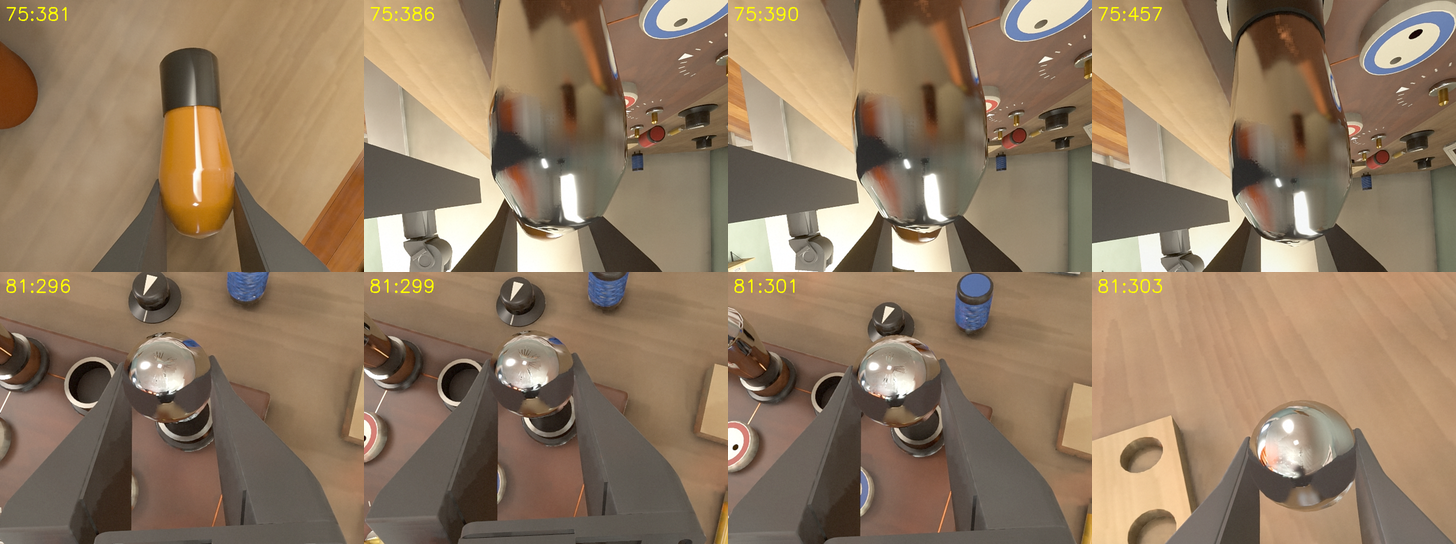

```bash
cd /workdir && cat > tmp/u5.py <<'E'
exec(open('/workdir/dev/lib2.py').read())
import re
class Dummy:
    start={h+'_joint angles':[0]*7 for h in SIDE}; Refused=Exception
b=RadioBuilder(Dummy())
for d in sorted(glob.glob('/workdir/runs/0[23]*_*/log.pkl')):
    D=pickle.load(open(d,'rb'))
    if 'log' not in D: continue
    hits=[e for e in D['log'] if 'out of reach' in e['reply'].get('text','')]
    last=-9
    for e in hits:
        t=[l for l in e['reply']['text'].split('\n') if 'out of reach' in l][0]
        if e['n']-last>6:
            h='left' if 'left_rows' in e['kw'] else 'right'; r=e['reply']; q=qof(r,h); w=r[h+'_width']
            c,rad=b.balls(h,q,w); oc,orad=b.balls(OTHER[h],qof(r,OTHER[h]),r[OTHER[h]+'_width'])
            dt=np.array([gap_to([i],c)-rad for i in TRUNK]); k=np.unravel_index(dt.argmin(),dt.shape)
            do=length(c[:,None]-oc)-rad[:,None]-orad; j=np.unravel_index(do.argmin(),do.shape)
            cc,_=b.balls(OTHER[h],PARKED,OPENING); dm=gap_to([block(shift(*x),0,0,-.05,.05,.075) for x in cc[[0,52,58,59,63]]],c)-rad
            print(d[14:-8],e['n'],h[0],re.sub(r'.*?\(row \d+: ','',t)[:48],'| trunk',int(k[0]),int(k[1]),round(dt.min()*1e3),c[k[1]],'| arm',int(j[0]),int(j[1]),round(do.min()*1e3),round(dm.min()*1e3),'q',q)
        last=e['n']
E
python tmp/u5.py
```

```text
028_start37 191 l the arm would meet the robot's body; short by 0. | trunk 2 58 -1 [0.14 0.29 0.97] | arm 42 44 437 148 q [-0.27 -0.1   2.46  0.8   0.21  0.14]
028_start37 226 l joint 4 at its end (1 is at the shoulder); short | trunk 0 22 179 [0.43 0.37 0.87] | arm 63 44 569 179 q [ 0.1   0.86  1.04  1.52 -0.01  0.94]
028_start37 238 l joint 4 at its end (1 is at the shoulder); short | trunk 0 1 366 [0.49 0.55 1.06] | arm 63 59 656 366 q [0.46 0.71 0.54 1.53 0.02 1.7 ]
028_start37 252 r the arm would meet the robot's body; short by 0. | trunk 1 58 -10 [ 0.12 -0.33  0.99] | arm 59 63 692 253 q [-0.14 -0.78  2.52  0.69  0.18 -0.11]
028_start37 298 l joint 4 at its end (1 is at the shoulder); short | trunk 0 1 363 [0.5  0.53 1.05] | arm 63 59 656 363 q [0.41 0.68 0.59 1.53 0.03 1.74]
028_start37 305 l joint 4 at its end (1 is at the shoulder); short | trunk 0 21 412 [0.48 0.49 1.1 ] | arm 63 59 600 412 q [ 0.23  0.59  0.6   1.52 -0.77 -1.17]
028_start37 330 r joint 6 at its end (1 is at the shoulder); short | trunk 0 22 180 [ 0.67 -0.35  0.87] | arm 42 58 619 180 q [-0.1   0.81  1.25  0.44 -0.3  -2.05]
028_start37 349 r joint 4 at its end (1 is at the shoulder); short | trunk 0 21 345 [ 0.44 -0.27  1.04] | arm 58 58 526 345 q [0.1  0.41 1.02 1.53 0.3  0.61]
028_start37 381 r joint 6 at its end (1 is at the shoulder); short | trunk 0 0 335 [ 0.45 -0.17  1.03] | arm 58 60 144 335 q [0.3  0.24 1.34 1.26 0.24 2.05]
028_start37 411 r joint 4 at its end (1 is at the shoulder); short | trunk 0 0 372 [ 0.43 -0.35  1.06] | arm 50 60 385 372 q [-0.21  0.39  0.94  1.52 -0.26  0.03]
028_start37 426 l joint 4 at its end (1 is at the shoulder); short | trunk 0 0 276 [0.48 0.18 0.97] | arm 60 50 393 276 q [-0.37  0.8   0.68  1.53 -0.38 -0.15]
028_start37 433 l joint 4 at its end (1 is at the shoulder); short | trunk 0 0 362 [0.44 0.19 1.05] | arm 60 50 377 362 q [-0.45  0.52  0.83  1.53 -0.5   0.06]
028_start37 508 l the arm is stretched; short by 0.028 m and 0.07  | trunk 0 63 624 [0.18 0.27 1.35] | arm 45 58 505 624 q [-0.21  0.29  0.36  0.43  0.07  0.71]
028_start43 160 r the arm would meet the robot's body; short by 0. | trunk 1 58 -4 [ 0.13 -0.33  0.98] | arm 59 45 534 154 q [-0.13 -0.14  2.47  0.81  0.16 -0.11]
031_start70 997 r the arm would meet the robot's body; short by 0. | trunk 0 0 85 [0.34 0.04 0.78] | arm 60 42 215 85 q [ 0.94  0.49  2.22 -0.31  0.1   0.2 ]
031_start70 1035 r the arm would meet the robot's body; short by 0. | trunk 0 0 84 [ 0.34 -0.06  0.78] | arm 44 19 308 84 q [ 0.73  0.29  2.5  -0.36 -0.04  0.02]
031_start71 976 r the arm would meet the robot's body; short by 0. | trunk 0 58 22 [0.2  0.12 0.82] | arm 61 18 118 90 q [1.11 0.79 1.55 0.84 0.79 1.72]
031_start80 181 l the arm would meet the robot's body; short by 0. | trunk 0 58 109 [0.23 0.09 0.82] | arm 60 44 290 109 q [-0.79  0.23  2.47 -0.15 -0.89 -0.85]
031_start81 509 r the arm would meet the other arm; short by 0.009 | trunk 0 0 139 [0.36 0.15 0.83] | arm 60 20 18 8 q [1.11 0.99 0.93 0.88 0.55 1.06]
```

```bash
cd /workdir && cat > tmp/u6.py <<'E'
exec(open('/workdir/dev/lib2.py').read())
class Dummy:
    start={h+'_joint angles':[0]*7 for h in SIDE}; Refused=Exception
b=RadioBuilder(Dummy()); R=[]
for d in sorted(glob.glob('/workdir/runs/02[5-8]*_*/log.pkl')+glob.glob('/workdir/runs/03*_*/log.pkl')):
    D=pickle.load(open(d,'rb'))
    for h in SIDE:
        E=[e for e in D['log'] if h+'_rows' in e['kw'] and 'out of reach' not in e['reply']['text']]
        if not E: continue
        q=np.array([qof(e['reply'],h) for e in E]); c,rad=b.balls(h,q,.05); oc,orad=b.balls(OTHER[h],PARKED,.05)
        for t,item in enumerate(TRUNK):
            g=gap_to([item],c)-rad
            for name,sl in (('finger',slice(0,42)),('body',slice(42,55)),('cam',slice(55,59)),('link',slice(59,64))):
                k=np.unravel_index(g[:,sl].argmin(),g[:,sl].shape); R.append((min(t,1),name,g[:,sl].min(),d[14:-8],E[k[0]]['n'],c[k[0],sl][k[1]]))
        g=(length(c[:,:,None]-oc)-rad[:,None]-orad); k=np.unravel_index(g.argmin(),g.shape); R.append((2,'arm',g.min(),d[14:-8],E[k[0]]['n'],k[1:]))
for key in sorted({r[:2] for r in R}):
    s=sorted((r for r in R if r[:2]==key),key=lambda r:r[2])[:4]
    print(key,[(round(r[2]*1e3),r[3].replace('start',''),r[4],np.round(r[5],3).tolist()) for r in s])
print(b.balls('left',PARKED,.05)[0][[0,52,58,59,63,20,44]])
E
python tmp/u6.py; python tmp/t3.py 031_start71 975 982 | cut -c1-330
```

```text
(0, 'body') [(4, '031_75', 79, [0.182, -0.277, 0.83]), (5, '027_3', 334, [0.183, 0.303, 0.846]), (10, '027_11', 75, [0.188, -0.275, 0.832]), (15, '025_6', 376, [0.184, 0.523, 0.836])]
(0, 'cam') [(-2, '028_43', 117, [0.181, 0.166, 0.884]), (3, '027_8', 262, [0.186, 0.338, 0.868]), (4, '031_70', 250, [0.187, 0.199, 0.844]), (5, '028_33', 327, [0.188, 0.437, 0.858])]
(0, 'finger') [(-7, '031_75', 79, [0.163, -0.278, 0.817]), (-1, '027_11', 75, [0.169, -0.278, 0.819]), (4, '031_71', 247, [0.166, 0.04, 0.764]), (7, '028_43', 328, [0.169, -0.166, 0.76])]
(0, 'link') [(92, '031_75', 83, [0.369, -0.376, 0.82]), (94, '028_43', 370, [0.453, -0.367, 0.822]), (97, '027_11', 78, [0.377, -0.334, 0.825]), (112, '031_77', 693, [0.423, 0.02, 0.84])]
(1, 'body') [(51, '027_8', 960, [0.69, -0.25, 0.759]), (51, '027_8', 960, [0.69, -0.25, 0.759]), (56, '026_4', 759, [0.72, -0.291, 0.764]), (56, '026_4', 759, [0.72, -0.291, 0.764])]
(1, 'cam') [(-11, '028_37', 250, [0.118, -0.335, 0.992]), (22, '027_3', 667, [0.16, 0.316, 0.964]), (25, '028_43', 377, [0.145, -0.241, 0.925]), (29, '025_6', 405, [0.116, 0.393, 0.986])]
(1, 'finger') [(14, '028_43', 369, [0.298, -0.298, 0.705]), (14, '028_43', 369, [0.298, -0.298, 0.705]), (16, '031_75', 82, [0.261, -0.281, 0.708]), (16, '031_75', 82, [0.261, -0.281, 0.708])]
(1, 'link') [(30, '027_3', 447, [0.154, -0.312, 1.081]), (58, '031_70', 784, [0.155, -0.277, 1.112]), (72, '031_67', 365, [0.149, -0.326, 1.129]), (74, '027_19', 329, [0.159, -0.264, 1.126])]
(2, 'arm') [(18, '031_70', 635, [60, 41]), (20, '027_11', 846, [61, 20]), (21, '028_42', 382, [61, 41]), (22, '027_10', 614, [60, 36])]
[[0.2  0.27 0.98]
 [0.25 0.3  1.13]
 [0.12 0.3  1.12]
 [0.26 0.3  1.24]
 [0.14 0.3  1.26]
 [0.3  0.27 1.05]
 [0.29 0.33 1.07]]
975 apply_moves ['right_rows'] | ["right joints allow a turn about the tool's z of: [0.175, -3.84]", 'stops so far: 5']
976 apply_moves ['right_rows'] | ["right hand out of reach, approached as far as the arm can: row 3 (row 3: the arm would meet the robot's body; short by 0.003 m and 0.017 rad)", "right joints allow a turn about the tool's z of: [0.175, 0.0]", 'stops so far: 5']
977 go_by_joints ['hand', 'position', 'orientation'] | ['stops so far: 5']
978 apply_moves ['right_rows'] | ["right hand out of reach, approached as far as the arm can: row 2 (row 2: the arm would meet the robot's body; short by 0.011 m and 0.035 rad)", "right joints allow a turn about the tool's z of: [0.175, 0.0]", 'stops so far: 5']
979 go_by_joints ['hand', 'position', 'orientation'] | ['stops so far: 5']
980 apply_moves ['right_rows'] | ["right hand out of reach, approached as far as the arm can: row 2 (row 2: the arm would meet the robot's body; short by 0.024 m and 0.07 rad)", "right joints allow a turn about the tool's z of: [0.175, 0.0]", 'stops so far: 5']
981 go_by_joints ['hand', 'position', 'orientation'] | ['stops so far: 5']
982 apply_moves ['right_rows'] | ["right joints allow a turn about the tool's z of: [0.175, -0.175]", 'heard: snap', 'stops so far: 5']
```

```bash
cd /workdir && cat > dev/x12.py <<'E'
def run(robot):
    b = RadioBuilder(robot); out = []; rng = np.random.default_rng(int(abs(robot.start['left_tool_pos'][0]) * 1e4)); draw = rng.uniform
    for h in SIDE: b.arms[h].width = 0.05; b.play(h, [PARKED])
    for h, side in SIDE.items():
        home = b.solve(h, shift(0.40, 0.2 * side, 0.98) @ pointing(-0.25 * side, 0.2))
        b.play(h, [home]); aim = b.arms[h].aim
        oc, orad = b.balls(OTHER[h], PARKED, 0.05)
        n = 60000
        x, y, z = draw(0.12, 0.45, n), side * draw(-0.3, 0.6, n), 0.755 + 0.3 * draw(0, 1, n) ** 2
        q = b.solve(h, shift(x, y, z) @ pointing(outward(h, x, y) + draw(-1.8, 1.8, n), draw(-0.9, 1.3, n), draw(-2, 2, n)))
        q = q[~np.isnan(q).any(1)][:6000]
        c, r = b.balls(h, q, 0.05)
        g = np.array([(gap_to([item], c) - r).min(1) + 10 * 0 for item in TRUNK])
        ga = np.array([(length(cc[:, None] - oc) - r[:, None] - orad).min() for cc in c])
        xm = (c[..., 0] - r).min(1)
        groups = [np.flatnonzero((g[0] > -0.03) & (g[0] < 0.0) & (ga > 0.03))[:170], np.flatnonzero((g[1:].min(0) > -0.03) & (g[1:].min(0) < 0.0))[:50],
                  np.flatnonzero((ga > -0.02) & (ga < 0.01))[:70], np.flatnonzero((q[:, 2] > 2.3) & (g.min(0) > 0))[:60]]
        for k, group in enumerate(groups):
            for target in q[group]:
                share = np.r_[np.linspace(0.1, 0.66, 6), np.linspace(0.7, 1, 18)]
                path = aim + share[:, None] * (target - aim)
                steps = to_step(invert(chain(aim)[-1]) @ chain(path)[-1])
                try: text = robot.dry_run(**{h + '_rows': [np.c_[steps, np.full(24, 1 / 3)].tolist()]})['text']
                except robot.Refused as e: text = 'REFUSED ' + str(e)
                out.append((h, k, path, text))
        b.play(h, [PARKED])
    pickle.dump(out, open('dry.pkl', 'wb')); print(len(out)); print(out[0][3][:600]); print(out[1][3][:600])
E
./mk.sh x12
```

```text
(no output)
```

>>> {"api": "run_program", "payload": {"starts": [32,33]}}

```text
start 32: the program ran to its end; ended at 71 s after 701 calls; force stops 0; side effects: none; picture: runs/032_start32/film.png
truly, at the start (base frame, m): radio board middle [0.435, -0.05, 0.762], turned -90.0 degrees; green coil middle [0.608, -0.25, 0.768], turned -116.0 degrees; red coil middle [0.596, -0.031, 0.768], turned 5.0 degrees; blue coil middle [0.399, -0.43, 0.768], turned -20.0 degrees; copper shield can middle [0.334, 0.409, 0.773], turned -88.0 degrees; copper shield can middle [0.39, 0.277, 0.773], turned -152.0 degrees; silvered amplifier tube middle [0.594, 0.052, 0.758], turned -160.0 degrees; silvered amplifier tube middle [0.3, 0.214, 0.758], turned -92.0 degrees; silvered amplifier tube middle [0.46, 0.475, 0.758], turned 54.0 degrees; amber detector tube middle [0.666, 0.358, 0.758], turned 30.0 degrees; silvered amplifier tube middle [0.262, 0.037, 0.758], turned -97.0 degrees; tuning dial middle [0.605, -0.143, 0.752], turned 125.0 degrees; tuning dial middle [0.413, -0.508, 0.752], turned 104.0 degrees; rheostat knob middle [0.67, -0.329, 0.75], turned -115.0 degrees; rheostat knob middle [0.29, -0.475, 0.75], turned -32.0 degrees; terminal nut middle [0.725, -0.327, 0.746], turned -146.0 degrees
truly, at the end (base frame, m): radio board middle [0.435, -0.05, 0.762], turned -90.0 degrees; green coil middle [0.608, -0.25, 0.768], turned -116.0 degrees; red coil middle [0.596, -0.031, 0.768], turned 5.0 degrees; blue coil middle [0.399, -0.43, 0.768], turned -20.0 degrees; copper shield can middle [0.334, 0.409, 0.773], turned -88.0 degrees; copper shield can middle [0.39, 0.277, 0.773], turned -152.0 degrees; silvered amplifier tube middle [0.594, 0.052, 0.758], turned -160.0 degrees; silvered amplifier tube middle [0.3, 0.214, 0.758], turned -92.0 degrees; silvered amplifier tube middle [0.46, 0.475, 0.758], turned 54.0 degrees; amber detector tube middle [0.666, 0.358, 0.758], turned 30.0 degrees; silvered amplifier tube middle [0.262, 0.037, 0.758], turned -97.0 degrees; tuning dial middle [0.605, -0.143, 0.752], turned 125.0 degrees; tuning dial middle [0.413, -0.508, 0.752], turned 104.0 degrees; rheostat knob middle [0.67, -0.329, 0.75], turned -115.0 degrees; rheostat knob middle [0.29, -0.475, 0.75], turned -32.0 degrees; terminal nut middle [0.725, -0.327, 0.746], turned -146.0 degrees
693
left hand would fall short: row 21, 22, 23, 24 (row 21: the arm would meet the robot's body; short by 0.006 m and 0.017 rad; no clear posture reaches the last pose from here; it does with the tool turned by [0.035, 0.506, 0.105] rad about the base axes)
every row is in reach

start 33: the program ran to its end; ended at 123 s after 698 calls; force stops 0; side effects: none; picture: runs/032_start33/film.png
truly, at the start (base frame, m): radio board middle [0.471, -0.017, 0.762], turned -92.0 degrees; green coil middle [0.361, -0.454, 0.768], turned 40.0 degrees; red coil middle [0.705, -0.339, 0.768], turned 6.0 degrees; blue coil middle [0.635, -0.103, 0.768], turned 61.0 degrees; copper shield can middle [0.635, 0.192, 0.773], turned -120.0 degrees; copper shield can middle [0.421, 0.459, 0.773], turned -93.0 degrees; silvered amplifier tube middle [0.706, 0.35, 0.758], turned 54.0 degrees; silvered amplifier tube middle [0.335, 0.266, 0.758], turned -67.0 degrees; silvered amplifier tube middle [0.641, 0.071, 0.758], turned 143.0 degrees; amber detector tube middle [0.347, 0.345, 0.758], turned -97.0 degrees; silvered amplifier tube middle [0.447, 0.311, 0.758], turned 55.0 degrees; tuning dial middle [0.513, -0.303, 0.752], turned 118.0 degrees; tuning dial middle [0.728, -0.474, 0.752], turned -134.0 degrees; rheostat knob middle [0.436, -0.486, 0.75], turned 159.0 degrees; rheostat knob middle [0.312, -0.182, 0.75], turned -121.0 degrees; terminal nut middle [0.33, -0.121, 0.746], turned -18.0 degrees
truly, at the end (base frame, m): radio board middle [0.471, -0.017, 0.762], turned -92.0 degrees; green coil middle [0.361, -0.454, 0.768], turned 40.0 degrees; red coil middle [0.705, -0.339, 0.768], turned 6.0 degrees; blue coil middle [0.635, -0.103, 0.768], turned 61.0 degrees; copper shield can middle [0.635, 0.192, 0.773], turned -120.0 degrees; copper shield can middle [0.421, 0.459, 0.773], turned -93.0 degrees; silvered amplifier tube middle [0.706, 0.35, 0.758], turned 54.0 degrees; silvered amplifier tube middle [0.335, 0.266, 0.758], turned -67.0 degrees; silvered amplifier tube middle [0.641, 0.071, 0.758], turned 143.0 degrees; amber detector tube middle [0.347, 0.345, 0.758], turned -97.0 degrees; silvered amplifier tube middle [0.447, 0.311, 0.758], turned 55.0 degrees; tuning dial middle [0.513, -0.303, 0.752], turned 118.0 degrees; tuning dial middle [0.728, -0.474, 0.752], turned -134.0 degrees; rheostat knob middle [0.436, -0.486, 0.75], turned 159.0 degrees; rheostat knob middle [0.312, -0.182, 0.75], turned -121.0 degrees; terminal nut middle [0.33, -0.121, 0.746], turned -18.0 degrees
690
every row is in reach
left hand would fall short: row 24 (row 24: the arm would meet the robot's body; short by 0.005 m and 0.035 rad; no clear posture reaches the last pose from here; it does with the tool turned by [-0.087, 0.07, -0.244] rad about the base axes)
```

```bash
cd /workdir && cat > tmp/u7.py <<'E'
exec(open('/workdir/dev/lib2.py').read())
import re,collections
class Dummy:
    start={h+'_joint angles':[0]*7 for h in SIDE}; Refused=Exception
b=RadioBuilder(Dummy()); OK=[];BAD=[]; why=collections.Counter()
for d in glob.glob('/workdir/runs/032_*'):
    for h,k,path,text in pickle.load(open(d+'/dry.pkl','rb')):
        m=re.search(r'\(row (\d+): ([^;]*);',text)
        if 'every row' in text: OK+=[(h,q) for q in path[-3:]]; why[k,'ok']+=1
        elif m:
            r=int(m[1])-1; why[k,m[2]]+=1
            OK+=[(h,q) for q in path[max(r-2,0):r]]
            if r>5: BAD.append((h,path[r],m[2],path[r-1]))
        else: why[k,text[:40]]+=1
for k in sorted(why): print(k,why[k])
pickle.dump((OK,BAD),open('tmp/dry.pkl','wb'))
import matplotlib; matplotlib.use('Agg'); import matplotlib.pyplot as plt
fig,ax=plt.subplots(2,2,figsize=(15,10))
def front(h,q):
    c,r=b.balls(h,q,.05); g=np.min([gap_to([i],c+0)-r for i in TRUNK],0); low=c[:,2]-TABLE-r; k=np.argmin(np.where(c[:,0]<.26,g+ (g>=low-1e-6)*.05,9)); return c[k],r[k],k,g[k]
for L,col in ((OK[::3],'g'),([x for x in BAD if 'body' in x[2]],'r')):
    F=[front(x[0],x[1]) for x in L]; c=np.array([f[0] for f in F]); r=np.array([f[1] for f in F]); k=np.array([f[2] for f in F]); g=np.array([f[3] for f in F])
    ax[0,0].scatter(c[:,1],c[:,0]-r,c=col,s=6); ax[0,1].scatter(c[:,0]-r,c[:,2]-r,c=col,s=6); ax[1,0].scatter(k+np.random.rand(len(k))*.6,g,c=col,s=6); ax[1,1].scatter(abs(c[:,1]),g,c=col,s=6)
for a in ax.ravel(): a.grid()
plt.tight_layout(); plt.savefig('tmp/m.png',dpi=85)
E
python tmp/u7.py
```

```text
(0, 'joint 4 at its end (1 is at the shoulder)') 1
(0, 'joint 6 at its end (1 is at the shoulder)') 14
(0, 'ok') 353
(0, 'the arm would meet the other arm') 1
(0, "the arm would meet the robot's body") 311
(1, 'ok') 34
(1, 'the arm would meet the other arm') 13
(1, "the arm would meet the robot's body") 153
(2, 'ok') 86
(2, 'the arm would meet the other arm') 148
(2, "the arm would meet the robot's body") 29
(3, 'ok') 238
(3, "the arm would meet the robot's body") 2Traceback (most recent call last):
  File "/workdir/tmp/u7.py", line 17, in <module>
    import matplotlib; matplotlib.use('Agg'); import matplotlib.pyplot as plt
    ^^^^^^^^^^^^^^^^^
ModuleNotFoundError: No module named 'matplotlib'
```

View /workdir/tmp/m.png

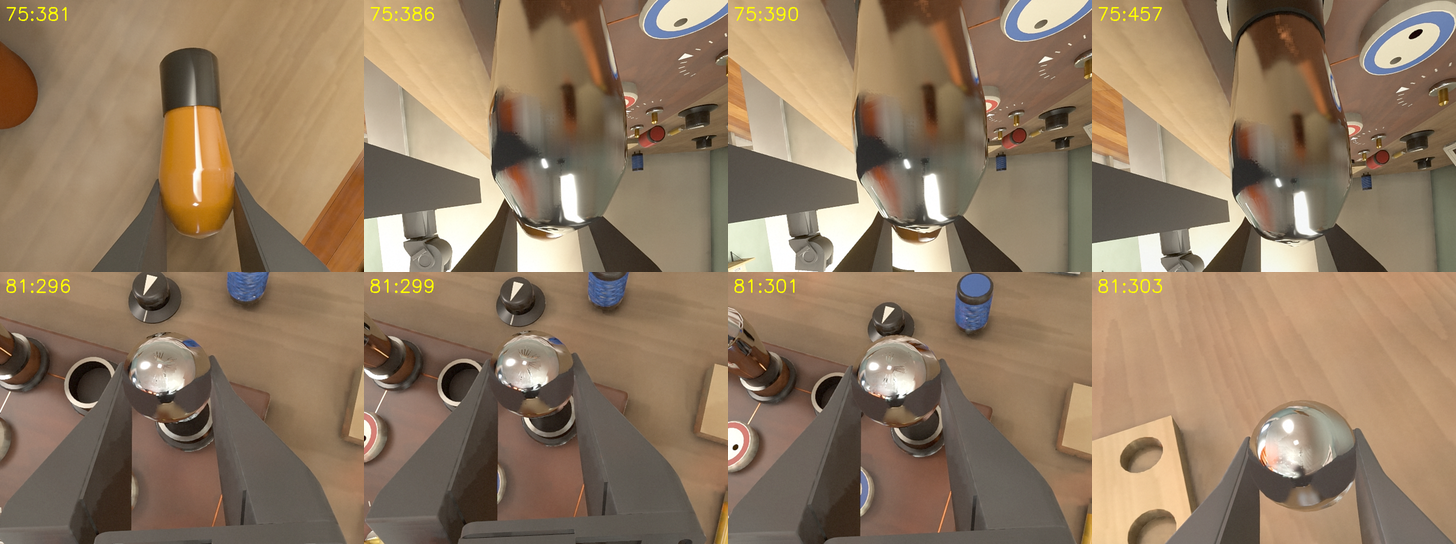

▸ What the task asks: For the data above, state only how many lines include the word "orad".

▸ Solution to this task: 6